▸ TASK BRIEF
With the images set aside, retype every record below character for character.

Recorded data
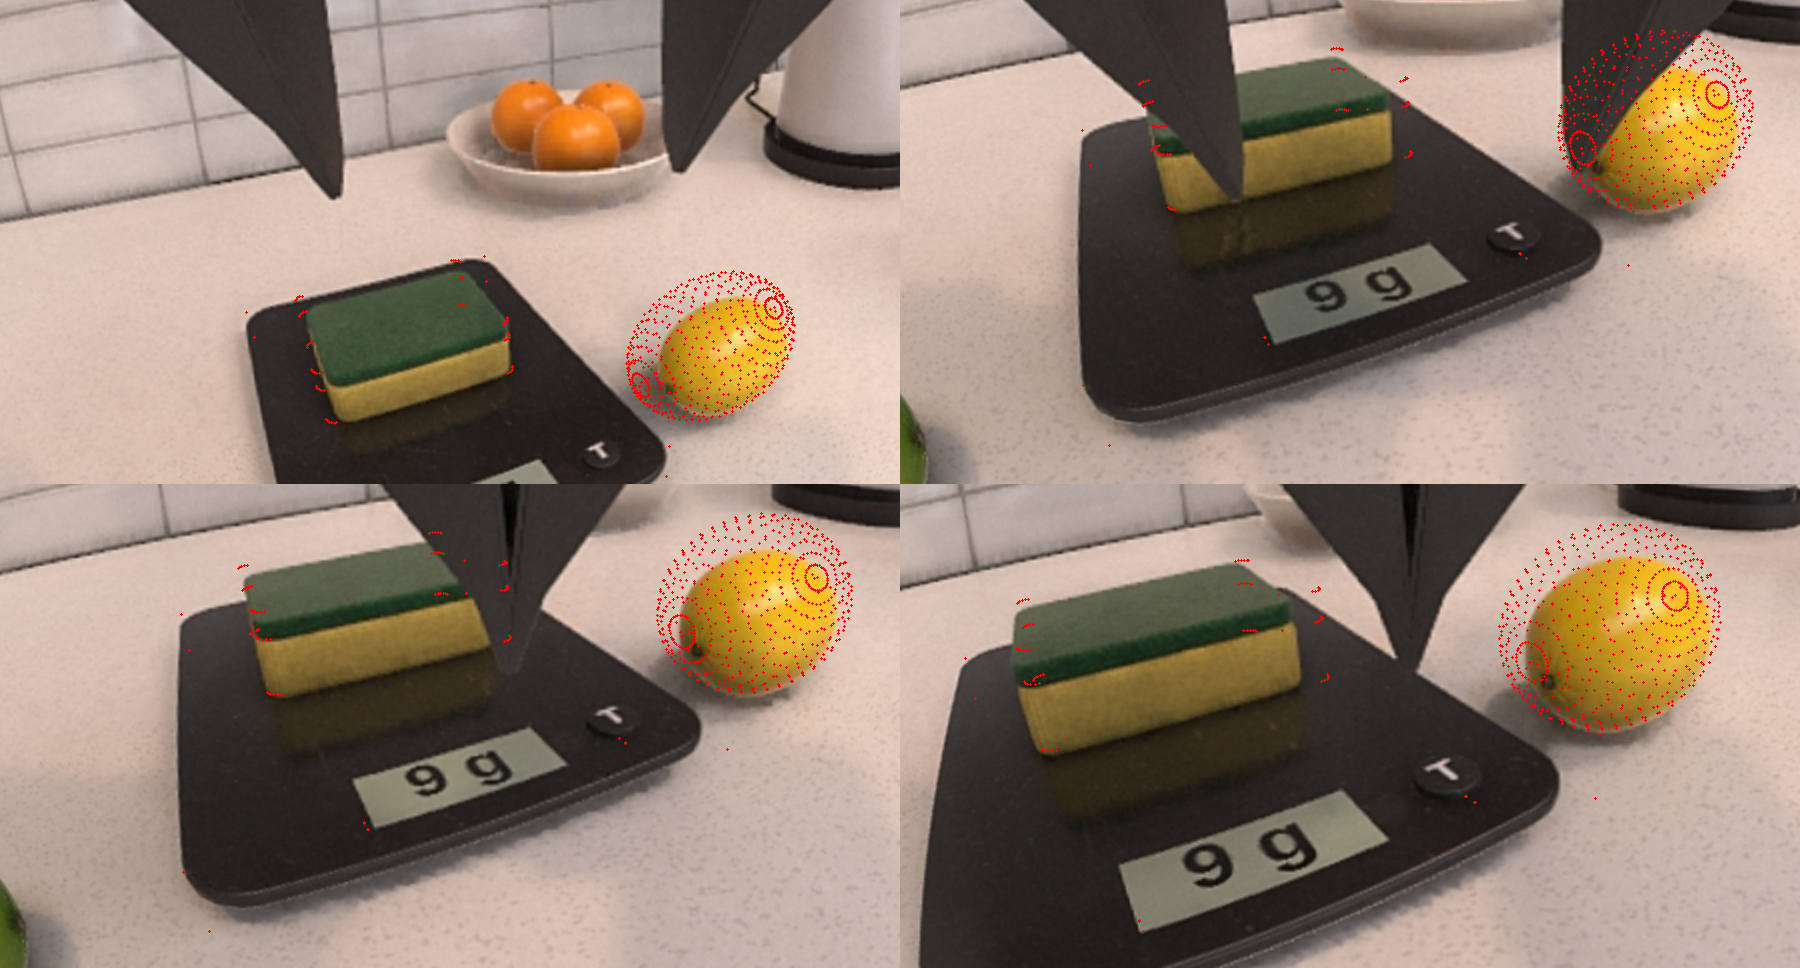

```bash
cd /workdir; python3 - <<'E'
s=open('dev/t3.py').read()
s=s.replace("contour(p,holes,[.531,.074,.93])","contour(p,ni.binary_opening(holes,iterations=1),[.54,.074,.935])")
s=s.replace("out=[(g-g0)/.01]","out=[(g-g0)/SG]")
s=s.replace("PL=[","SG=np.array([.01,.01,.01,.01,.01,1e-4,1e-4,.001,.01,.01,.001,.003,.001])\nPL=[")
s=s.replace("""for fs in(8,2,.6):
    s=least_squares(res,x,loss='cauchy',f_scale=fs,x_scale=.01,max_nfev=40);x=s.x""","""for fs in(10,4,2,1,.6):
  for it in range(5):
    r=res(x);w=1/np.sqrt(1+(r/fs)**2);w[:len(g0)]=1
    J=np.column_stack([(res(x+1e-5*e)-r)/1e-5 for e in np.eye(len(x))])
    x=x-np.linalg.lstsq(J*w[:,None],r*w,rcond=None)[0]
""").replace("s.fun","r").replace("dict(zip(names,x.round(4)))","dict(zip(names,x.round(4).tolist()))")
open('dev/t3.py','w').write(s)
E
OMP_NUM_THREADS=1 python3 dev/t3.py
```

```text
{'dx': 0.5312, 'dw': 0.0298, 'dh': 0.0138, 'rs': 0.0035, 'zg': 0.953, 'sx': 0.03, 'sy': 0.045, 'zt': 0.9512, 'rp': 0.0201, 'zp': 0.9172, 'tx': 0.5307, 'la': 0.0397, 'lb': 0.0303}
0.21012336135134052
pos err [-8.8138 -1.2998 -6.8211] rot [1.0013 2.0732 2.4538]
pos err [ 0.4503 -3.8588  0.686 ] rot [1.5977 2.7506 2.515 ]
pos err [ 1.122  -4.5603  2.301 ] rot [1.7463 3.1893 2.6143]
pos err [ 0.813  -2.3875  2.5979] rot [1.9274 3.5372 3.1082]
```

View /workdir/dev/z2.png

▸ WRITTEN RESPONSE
```bash
cd /workdir; python3 - <<'E'
s=open('dev/t3.py').read()
s=s.replace("contour(p,holes,[.531,.074,.93])","contour(p,ni.binary_opening(holes,iterations=1),[.54,.074,.935])")
s=s.replace("out=[(g-g0)/.01]","out=[(g-g0)/SG]")
s=s.replace("PL=[","SG=np.array([.01,.01,.01,.01,.01,1e-4,1e-4,.001,.01,.01,.001,.003,.001])\nPL=[")
s=s.replace("""for fs in(8,2,.6):
    s=least_squares(res,x,loss='cauchy',f_scale=fs,x_scale=.01,max_nfev=40);x=s.x""","""for fs in(10,4,2,1,.6):
  for it in range(5):
    r=res(x);w=1/np.sqrt(1+(r/fs)**2);w[:len(g0)]=1
    J=np.column_stack([(res(x+1e-5*e)-r)/1e-5 for e in np.eye(len(x))])
    x=x-np.linalg.lstsq(J*w[:,None],r*w,rcond=None)[0]
""").replace("s.fun","r").replace("dict(zip(names,x.round(4)))","dict(zip(names,x.round(4).tolist()))")
open('dev/t3.py','w').write(s)
E
OMP_NUM_THREADS=1 python3 dev/t3.py
```

```text
{'dx': 0.5312, 'dw': 0.0298, 'dh': 0.0138, 'rs': 0.0035, 'zg': 0.953, 'sx': 0.03, 'sy': 0.045, 'zt': 0.9512, 'rp': 0.0201, 'zp': 0.9172, 'tx': 0.5307, 'la': 0.0397, 'lb': 0.0303}
0.21012336135134052
pos err [-8.8138 -1.2998 -6.8211] rot [1.0013 2.0732 2.4538]
pos err [ 0.4503 -3.8588  0.686 ] rot [1.5977 2.7506 2.515 ]
pos err [ 1.122  -4.5603  2.301 ] rot [1.7463 3.1893 2.6143]
pos err [ 0.813  -2.3875  2.5979] rot [1.9274 3.5372 3.1082]
```

View /workdir/dev/z2.png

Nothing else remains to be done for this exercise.